Teens Texting and Driving
By Tara Parker-Pope
Dan Gill for The New York Times
When I first saw a New York Times photo of a teen texting while driving, I had assumed it was just a photo illustration. The picture showed the driver texting with both hands ”” a youth in the passenger seat was steadying the wheel. The spedometer visible in the photo suggested the car was moving at 60 miles per hour. It was too crazy and too horrible to be real.
But I learned this weekend that the photo is real ”” captured by coincidence while a Times photographer working on an unrelated story was riding in the back seat.
Public Editor Clark Hoyt explored the origins of the photo in his latest column, A Dramatic Photo: Was It Real?
The photographer, Dan Gill, a freelancer, took the picture last November while on assignment for The Times for an entirely different story – an H.I.V. scare at a St. Louis high school. He said the picture was not staged and that he was just doing what Times editors asked: recording the lives of some students at the school. Gill said he had several conversations with a Times photo editor about issues like whether to ride with kids when they drove to a mall to meet girls. He suggested he do it to build rapport, and the editor agreed.
On the way, Gill said, the driver was constantly texting what he called “one of his girls.” Gill, buckled in the back seat, said the moment he captured, when the passenger took the wheel, lasted no more than 30 seconds. “There were no wild movements of the vehicle,” he said. “It didn’t raise the hairs on the back of my neck.” In fact, he said, “It was done so quickly it seemed like common practice – not that it was safe. It wasn’t safe.” …

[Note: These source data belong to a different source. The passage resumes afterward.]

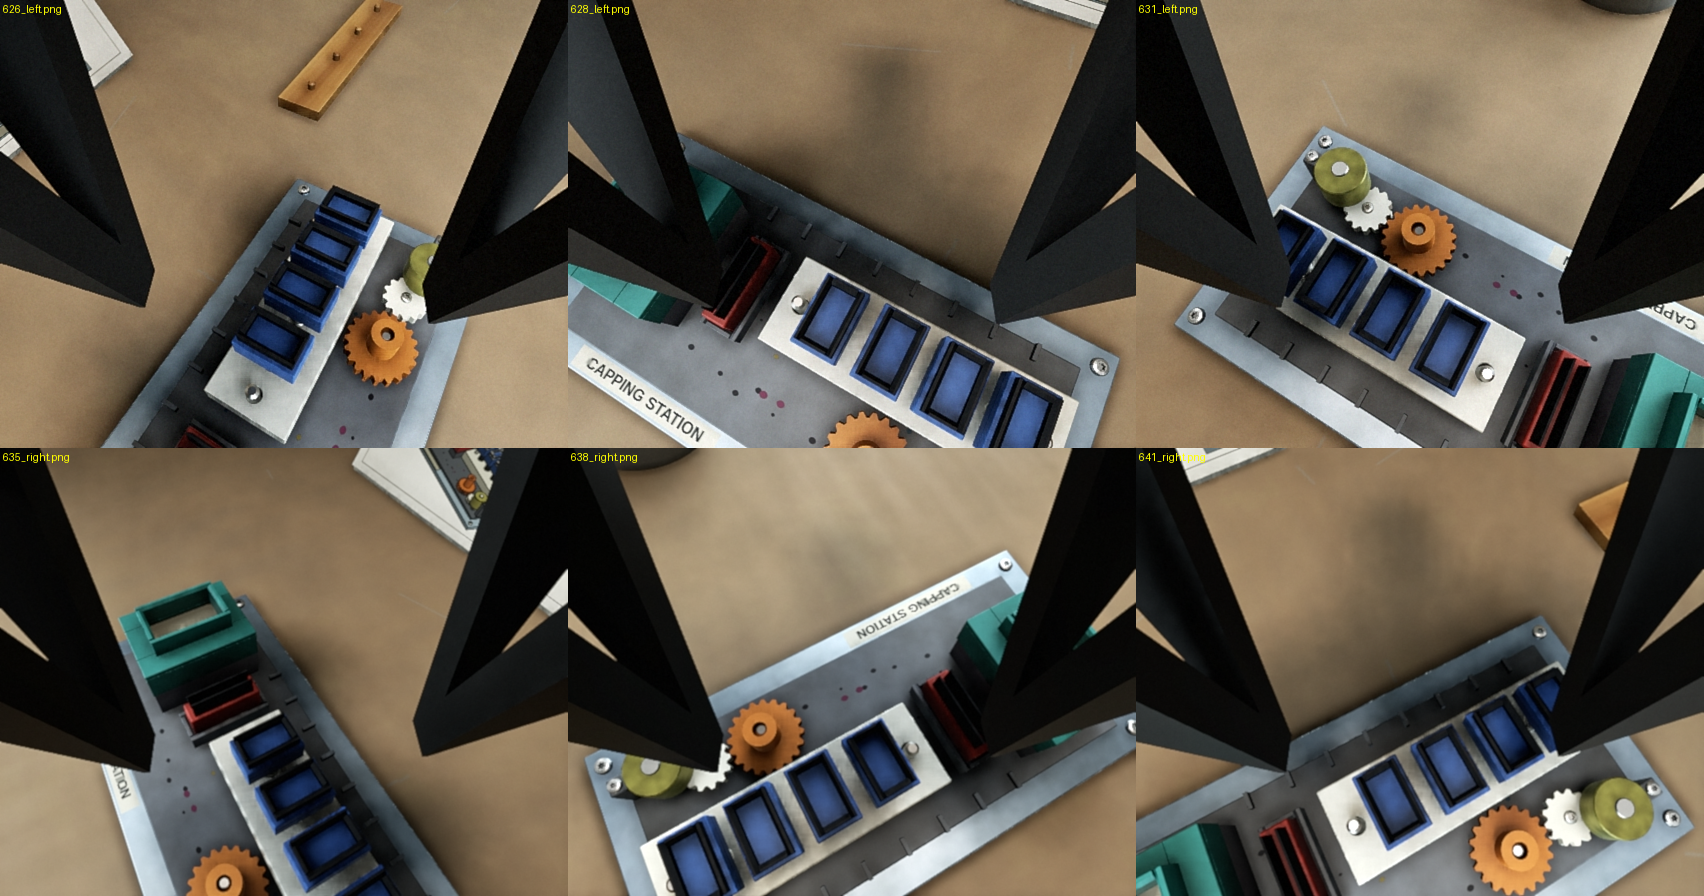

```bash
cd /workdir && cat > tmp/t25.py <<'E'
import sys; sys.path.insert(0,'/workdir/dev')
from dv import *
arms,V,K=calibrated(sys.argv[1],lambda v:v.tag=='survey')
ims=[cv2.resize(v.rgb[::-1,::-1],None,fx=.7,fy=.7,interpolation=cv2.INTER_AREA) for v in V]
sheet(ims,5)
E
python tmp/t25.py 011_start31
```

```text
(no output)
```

Gill said he knew the behavior was dangerous and probably illegal, but he had the sense that the kids did it all the time. “Would they have done this if I wasn’t there? I think they absolutely would,” he said. “Do they do it now? I think they do.”
Readers have debated whether Mr. Gill should have taken the picture or stopped the dangerous driving behavior. But in my view, thank goodness he had the sense to snap the photo. I think it illustrates better than any story could how routine texting and driving has become for many teens. I hope parents will show the photo to their kids and have regular conversations about the perils of driving while texting.